Die Übernahme des MVZ durch einen anderen Anbieter am Markt sei möglich
Die Schließung des Medizinischen Versorgungszentrums beherrschte nicht nur den Lindenfelser Bürgermeisterwahlkampf, sondern auch maßgeblich die Arbeit der Stadtverwaltung. Händeringend wurde nach einer Lösung gesucht. Es gab mehrere Telefonate mit der kassenärztlichen Vereinigung Hessen, Landrat Christian Engelhardt, der selbst Verhandlungen führte, sowie den MVZ-Mitarbeitern. Außerdem wurde über die verschiedenen Optionen beraten, informierte die Stadtverwaltung in einer Pressemitteilung vom 5. September.
Es sei möglich, dass ein anderer Anbieter am Markt das MVZ Lindenfels übernimmt und mit eigenem Personal betreibt. Möglich wäre dann auch die Übernahme – zumindest teilweise – des bisherigen Personals. Eine weitere Option sei, dass sich ein Arzt in Lindenfels niederlässt und vorher den Sitz bei der KV beantragt. „Dies wäre sowohl am jetzigen Standort möglich, der Stadtverwaltung liegen aber zwei weitere, Angebote für bereits bekannte und erprobte Praxisstandorte vor“, informierte das Rathaus.
Bis die neue Praxis eröffnet wird, kann es einige Zeit dauern
Der Kreis Bergstraße teilte am 6. September mit, dass es einen kleinen Hoffnungsschimmer gebe. Es gebe Verhandlungen mit mehreren Interessenten, die sich mit verschiedenen Konzepten vorstellen könnten, die hausärztliche Versorgung in Lindenfels weiterzuführen.
Nun konnte also Susan Winkler einen Ärztesitz erhalten. Sie wird als eigenständige Allgemeinmedizinerin die neue Praxis betreiben. Hierfür hat sie die früheren MVZ-Räume angemietet. Winkler war im MVZ als Fachärztin für Innere Medizin auch hausärztlich tätig. Seit Ende November war der Vertrag mit der Ärztin jedoch beendet und sie praktizierte seitdem auch nicht mehr im MVZ.

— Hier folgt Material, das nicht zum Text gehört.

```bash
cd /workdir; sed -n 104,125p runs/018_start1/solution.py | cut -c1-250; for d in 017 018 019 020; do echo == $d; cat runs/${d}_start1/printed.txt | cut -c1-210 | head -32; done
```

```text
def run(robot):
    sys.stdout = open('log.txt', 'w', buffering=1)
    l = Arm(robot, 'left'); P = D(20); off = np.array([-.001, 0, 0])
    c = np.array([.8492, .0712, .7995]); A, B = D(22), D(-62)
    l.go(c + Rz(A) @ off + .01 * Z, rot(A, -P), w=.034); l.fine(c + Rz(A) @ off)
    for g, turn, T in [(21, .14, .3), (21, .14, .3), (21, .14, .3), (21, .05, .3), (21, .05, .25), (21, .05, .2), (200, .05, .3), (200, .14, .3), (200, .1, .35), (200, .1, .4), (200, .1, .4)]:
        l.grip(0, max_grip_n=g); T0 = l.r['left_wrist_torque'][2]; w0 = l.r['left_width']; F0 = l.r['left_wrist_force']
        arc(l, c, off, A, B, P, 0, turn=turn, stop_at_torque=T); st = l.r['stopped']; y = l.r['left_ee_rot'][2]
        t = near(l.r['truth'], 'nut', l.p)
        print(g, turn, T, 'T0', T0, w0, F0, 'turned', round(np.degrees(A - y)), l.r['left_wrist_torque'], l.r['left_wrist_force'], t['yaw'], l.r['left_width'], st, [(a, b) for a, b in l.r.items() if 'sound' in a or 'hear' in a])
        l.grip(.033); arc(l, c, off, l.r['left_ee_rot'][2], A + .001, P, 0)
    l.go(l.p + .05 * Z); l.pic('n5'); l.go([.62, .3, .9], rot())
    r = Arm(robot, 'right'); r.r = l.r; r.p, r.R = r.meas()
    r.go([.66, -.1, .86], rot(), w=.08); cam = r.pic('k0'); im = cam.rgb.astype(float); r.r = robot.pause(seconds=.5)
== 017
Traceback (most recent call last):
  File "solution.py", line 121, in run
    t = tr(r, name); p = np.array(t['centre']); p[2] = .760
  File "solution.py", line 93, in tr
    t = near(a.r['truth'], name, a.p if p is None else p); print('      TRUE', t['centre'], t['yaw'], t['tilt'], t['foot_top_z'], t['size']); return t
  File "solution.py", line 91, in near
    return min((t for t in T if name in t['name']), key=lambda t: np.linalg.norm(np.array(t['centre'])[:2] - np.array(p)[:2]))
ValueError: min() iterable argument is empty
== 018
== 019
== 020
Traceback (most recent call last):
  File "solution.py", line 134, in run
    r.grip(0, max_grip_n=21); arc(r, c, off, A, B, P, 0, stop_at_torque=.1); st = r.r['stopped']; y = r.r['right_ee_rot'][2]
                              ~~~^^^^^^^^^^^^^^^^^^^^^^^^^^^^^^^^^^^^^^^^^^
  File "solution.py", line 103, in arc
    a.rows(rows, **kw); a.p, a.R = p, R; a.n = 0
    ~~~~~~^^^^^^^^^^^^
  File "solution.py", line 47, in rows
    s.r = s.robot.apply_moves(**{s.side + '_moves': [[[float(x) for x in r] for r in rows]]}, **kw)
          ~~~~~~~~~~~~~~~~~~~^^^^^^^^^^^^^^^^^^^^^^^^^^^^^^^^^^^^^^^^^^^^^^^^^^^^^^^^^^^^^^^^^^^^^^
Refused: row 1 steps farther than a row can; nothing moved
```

Allerdings sind die Räume nach der Schließung des MVZ leergeräumt. Der Ärztin steht dann die Aufgabe bevor, sich komplett neu einzurichten – von den Praxisgerätschaften bis zum Stuhl im Wartezimmer. Wie das MVZ-Praxisteam informierte, wird das seine Zeit dauern, voraussichtlich wird die neue Praxis im ersten Quartal des neuen Jahres eröffnet werden können. Auch in Sachen Personal wird es Veränderungen geben. Einzig eine Mitarbeiterin wird als medizinische Fachangestellte der Praxis erhalten bleiben.